= Quantum spin Hall effect =

Proposed state of matter in semiconductors

The quantum spin Hall state is a state of matter in two-dimensional semiconductors that have a quantized spin-Hall conductance and a vanishing charge-Hall conductance. The quantum spin Hall state of matter is the cousin of the integer quantum Hall state, and does not require the application of a large magnetic field. The quantum spin Hall state does not break charge conservation symmetry and spin-$S_z$ conservation symmetry (in order to have well defined Hall conductances).

==Description==
The first proposal for the existence of a quantum spin Hall state was developed by Charles Kane and Gene Mele who adapted an earlier model for graphene by F. Duncan M. Haldane which exhibits an integer quantum Hall effect. The Kane and Mele model is two copies of the Haldane model such that the spin up electron exhibits a chiral integer quantum Hall Effect while the spin down electron exhibits an anti-chiral integer quantum Hall effect.
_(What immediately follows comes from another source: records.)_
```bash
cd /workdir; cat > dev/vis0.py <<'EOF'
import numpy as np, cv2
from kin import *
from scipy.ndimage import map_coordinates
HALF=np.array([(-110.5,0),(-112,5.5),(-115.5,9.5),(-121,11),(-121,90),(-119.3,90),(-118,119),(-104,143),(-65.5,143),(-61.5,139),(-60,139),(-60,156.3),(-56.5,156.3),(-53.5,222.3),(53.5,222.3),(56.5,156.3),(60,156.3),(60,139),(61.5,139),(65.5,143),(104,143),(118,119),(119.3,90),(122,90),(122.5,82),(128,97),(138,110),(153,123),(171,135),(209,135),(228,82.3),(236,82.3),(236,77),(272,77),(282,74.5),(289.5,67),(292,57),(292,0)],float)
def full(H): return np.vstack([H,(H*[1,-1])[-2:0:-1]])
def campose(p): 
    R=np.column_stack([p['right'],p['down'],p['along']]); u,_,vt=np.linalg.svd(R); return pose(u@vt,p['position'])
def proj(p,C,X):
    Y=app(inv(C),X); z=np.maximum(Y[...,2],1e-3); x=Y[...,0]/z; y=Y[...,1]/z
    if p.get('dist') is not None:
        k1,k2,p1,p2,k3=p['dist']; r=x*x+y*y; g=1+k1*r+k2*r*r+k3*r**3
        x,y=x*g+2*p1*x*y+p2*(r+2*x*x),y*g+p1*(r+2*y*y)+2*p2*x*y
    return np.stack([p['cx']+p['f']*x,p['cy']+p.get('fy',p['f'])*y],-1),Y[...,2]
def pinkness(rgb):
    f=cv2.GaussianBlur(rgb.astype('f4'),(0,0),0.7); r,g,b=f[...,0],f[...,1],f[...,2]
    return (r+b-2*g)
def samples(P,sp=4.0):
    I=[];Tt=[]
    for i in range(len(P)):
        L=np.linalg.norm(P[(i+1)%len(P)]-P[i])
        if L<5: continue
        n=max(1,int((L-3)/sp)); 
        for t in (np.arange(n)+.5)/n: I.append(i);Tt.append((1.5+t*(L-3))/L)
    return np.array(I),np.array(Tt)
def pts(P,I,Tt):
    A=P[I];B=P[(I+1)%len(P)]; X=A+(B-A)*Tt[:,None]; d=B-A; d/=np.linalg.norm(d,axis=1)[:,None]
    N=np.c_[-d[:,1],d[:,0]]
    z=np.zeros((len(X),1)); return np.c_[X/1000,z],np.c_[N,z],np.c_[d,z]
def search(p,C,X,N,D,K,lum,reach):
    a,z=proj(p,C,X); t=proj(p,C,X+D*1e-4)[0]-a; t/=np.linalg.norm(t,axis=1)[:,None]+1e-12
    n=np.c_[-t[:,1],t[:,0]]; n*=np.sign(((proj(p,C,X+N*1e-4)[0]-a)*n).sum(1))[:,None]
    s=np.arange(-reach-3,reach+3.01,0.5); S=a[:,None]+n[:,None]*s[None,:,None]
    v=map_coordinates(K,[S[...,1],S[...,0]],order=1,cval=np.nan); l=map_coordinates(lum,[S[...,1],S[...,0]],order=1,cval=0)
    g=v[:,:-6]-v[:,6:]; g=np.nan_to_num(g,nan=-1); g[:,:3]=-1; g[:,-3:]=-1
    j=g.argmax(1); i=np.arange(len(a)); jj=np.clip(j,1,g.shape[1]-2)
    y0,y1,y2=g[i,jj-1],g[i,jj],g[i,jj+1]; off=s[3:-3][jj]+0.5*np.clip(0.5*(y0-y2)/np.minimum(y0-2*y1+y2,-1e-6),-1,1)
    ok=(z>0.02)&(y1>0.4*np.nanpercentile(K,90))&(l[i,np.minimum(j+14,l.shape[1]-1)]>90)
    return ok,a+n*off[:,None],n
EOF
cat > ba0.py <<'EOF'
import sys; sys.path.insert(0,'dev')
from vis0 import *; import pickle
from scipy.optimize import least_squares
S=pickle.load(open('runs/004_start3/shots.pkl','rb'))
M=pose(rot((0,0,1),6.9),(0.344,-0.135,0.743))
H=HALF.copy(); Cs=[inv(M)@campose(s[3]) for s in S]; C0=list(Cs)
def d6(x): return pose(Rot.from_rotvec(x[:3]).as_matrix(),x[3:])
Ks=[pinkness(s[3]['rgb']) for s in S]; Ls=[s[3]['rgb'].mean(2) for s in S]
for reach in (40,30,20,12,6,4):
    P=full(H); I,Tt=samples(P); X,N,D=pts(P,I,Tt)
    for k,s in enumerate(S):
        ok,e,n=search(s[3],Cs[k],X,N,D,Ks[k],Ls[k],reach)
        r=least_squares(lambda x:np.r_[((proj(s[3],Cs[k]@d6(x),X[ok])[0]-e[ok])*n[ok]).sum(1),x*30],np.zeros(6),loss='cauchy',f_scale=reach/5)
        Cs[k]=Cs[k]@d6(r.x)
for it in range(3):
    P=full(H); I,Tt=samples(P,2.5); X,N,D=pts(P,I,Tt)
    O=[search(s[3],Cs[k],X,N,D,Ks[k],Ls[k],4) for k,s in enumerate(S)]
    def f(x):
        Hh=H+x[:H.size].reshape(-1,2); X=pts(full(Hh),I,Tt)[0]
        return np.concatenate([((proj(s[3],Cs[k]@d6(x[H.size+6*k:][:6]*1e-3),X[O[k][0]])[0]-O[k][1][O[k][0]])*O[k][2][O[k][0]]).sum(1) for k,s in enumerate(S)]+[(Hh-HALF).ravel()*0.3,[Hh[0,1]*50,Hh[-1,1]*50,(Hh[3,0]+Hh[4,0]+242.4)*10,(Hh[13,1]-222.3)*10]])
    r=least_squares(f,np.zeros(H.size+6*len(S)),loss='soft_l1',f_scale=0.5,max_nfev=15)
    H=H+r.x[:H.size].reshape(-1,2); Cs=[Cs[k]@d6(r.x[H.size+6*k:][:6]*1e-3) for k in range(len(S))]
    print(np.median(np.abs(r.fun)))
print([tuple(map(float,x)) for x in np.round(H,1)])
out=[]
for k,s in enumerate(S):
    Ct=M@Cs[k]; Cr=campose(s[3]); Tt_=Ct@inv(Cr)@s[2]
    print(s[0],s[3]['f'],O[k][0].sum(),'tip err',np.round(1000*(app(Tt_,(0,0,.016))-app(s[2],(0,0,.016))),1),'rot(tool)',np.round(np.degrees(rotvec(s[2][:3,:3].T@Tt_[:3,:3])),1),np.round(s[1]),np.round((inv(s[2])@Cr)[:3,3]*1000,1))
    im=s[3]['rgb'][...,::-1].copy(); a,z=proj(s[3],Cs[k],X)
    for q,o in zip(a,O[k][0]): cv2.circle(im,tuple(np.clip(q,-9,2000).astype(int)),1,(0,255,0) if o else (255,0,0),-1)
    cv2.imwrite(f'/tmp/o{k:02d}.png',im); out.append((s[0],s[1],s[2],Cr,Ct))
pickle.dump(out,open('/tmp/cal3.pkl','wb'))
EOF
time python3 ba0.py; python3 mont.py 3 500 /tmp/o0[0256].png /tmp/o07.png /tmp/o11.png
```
A relativistic version of the quantum spin Hall effect was introduced in the 1990s for the numerical simulation of chiral gauge theories; the simplest example consisting of a parity and time reversal symmetric U(1) gauge theory with bulk fermions of opposite sign mass, a massless Dirac surface mode, and bulk currents that carry chirality but not charge (the spin Hall current analogue). Overall the Kane-Mele model has a charge-Hall conductance of exactly zero but a spin-Hall conductance of exactly $\sigma_{xy}^\text{spin}=2$ (in units of $\frac{e}{4 \pi}$). Independently, a quantum spin Hall model was proposed by Andrei Bernevig and Shoucheng Zhang in an intricate strain architecture which engineers, due to spin-orbit coupling, a magnetic field pointing upwards for spin-up electrons and a magnetic field pointing downwards for spin-down electrons. The main ingredient is the existence of spin–orbit coupling, which can be understood as a momentum-dependent magnetic field coupling to the spin of the electron.

Real experimental systems, however, are far from the idealized picture presented above in which spin-up and spin-down electrons are not coupled. A very important achievement was the realization that the quantum spin Hall state remains to be non-trivial even after the introduction of spin-up spin-down scattering, which destroys the quantum spin Hall effect. In a separate paper, Kane and Mele introduced a topological $\mathbb{Z}_2$ invariant which characterizes a state as trivial or non-trivial band insulator (regardless if the state exhibits or does not exhibit a quantum spin Hall effect). Further stability studies of the edge liquid through which conduction takes place in the quantum spin Hall state proved, both analytically and numerically that the non-trivial state is robust to both interactions and extra spin-orbit coupling terms that mix spin-up and spin-down electrons. Such a non-trivial state (exhibiting or not exhibiting a quantum spin Hall effect) is called a topological insulator, which is an example of symmetry-protected topological order protected by charge conservation symmetry and time reversal symmetry. (Note that the quantum spin Hall state is also a symmetry-protected topological state protected by charge conservation symmetry and spin-$S_z$ conservation symmetry. We do not need time reversal symmetry to protect quantum spin Hall state. Topological insulator and quantum spin Hall state are different symmetry-protected topological states. So topological insulator and quantum spin Hall state are different states of matter.)

==In HgTe quantum wells==
Since graphene has extremely weak spin-orbit coupling, it is very unlikely to support a quantum spin Hall state at temperatures achievable with today's technologies. Two-dimensional topological insulators (also known as the quantum spin Hall insulators) with one-dimensional helical edge states were predicted in 2006 by Bernevig, Hughes and Zhang to occur in quantum wells (very thin layers) of mercury telluride sandwiched between cadmium telluride, and were observed in 2007.

Different quantum wells of varying HgTe thickness can be built. When the sheet of HgTe in between the CdTe is thin, the system behaves like an ordinary insulator and does not conduct when the Fermi level resides in the band-gap. When the sheet of HgTe is varied and made thicker (this requires the fabrication of separate quantum wells), an interesting phenomenon happens. Due to the inverted band structure of HgTe, at some critical HgTe thickness, a Lifshitz transition occurs in which the system closes the bulk band gap to become a semi-metal, and then re-opens it to become a quantum spin Hall insulator.

In the gap closing and re-opening process, two edge states are brought out from the bulk and cross the bulk-gap. As such, when the Fermi level resides in the bulk gap, the conduction is dominated by the edge channels that cross the gap. The two-terminal conductance is $G_{xx}=2 \frac{e^2}{h}$ in the quantum spin Hall state and zero in the normal insulating state. As the conduction is dominated by the edge channels, the value of the conductance should be insensitive to how wide the sample is. A magnetic field should destroy the quantum spin Hall state by breaking time-reversal invariance and allowing spin-up spin-down electron scattering processes at the edge. All these predictions have been experimentally verified in an experiment performed in the Molenkamp labs at Universität Würzburg in Germany.